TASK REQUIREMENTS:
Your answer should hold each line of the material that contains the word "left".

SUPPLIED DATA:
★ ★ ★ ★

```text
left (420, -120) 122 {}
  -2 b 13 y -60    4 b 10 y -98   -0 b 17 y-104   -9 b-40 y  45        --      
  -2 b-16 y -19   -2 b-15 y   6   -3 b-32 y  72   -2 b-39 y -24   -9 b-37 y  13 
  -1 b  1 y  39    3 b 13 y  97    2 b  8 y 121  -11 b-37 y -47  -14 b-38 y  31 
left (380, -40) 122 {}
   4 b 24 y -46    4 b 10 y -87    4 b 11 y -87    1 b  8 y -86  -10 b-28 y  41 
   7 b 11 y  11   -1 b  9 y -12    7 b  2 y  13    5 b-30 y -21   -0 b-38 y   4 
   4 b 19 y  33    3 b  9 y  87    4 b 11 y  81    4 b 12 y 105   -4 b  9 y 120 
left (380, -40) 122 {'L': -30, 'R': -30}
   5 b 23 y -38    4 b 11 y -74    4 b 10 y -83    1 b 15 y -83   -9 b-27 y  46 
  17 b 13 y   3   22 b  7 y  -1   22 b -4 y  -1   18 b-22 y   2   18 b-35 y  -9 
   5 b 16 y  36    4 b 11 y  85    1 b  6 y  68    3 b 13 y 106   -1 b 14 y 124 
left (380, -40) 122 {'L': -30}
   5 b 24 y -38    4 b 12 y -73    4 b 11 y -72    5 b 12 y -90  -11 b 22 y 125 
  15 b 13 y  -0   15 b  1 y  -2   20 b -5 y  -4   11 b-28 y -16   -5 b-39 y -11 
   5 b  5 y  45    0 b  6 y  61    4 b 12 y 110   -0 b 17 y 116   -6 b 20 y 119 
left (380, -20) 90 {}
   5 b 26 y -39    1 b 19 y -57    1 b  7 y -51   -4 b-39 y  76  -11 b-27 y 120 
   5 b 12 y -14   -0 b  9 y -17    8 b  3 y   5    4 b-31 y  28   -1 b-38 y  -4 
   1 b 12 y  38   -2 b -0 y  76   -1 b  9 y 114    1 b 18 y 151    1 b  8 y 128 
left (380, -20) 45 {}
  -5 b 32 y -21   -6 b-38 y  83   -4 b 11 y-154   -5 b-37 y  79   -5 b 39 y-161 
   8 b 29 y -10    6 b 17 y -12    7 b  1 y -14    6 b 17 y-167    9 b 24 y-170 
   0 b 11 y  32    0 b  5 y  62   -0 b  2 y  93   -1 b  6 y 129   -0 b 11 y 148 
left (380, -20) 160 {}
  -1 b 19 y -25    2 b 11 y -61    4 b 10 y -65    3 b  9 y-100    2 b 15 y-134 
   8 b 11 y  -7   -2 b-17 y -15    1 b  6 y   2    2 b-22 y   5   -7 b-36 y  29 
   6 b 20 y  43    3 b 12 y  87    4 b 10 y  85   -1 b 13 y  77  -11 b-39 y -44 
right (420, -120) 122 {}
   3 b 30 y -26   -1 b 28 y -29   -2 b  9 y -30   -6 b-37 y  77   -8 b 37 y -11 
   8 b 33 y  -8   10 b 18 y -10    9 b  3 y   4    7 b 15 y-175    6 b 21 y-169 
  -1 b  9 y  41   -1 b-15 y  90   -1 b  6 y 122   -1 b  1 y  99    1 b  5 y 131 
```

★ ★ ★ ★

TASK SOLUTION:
left (420, -120) 122 {}
left (380, -40) 122 {}
left (380, -40) 122 {'L': -30, 'R': -30}
left (380, -40) 122 {'L': -30}
left (380, -20) 90 {}
left (380, -20) 45 {}
left (380, -20) 160 {}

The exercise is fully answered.